Назавтра Гуляев встал поздно. Снова его позвали к Ершовым — чай пить. Были пироги, домашние печенья Устиновны. Чувствовал себя хорошо, он бы мог сказать даже, как дома, если бы у него был когда–нибудь дом, если бы он помнил, что такое дом.
Потом решил выйти на улицу, благо день стоял солнечный и без ветра. Ходил по улицам, смотрел, как народ веселится, хотел в кино зайти — попалось по дороге, — шла незнакомая ему картина. Но билетов в кассе уже не было. Тогда понял, что на улицу его потянуло совсем не для того, чтобы воспользоваться солнцем и безветрием, а чтобы пойти и проведать Зою Петровну, — вот для чего он вышел на улицу.
Сказав себе это, почувствовал облегчение и отправился прямо по направлению той улицы, на которой она жила.

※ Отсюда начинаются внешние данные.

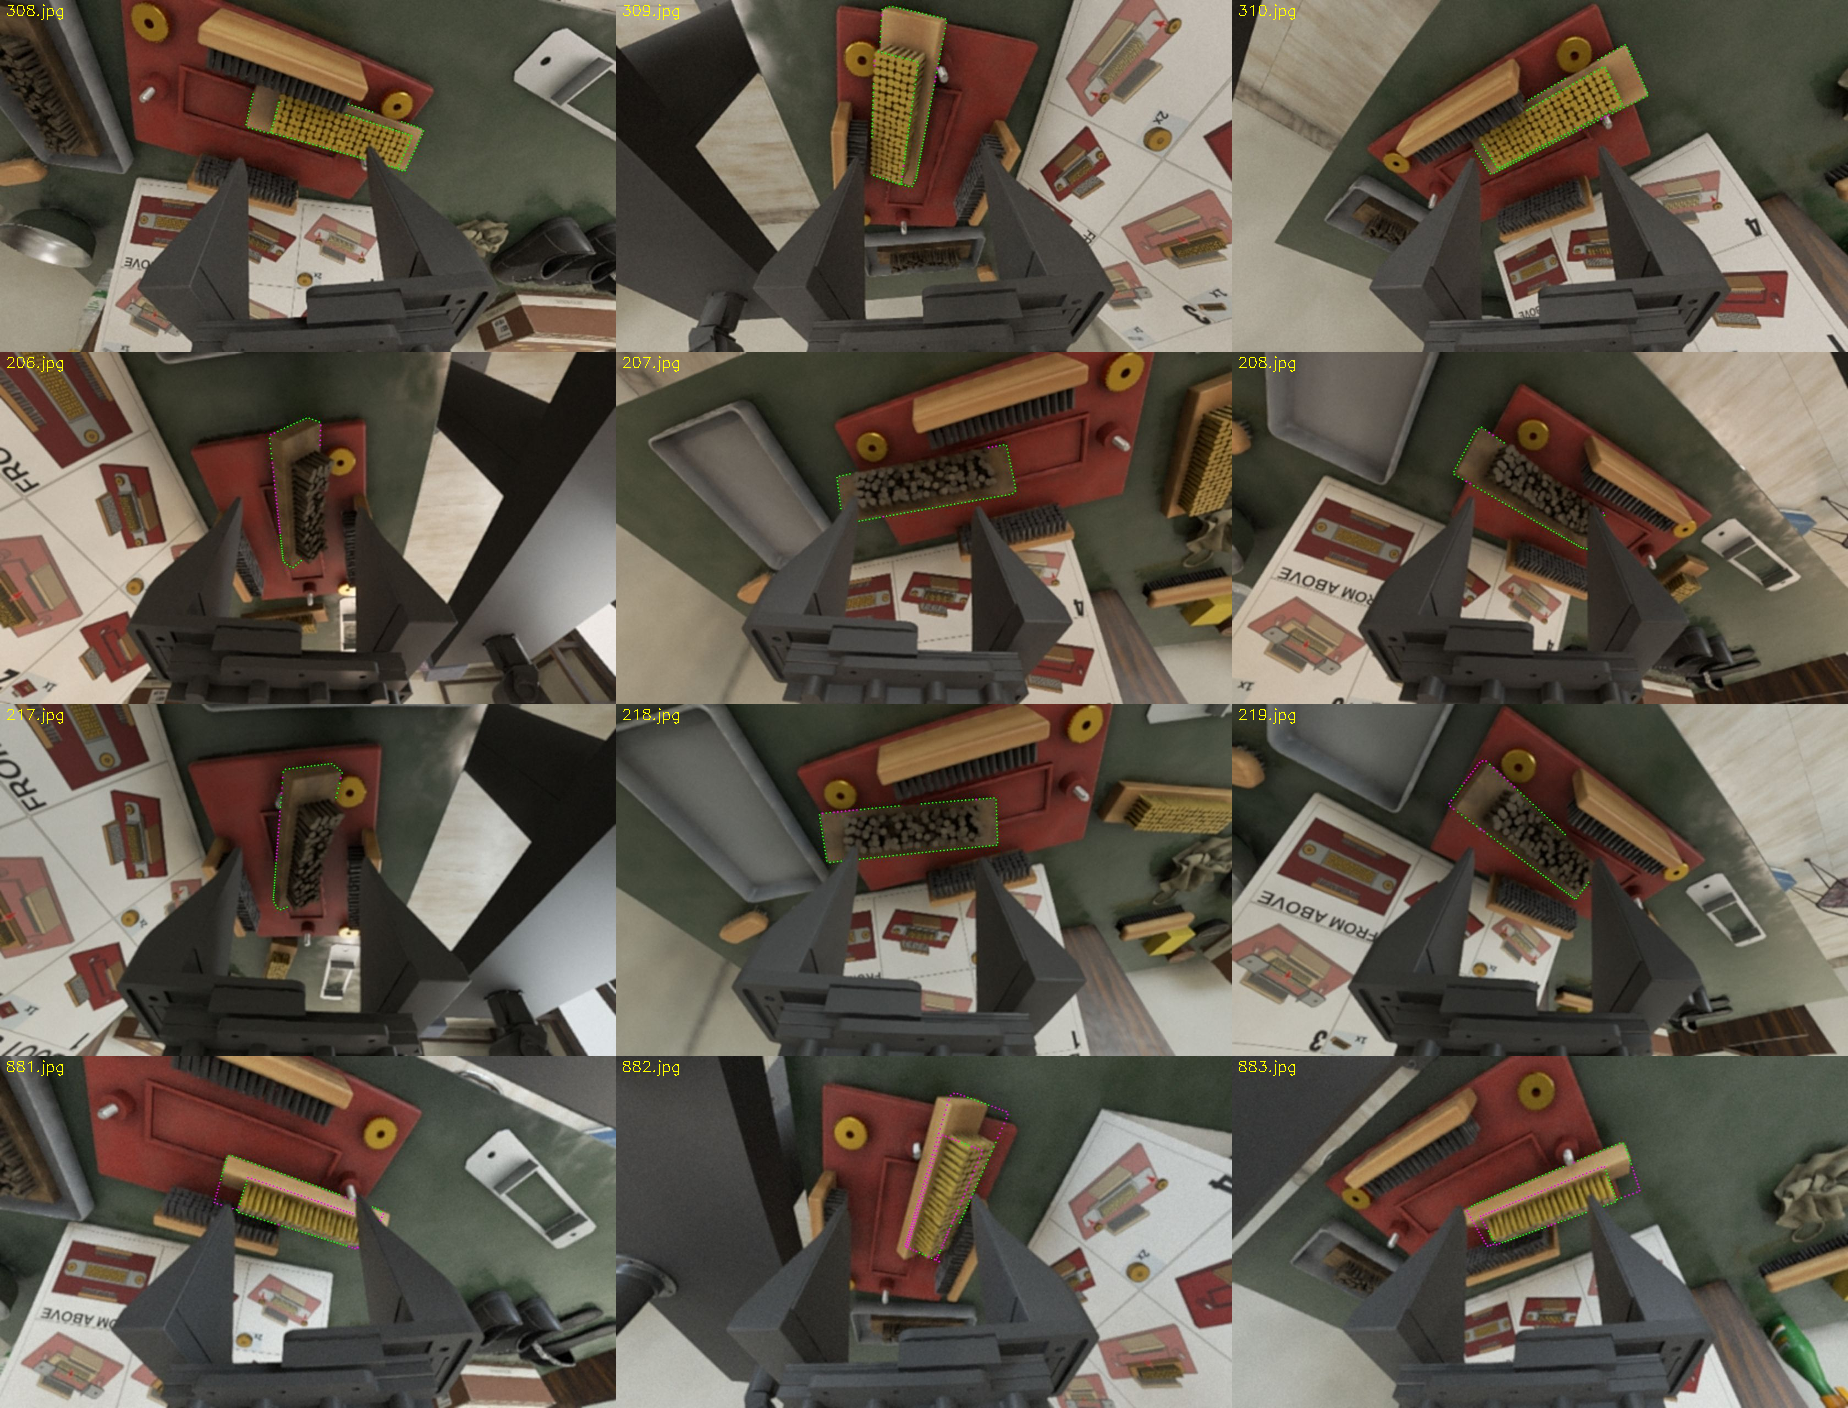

Зоя Петровна лежала в постели. Ее дочка, которая, когда он подал руку, назвалась Ниночкой, читала книжку на стуле возле окна. Мать за столом вязала что–то из зеленой шерсти. Лицо у Зои Петровны было почти такого же цвета, что и эта шерсть.
— Простите, — сказала она, — пожалуйста, простите — не пришла вчера. — Не подымаясь, она пошарила рукой на тумбочке возле постели, нашла конверт. — Вот и билеты пропали. Спасибо за них. Я хотела встать, но не смогла. Мучительно болит голова. Мучительно!..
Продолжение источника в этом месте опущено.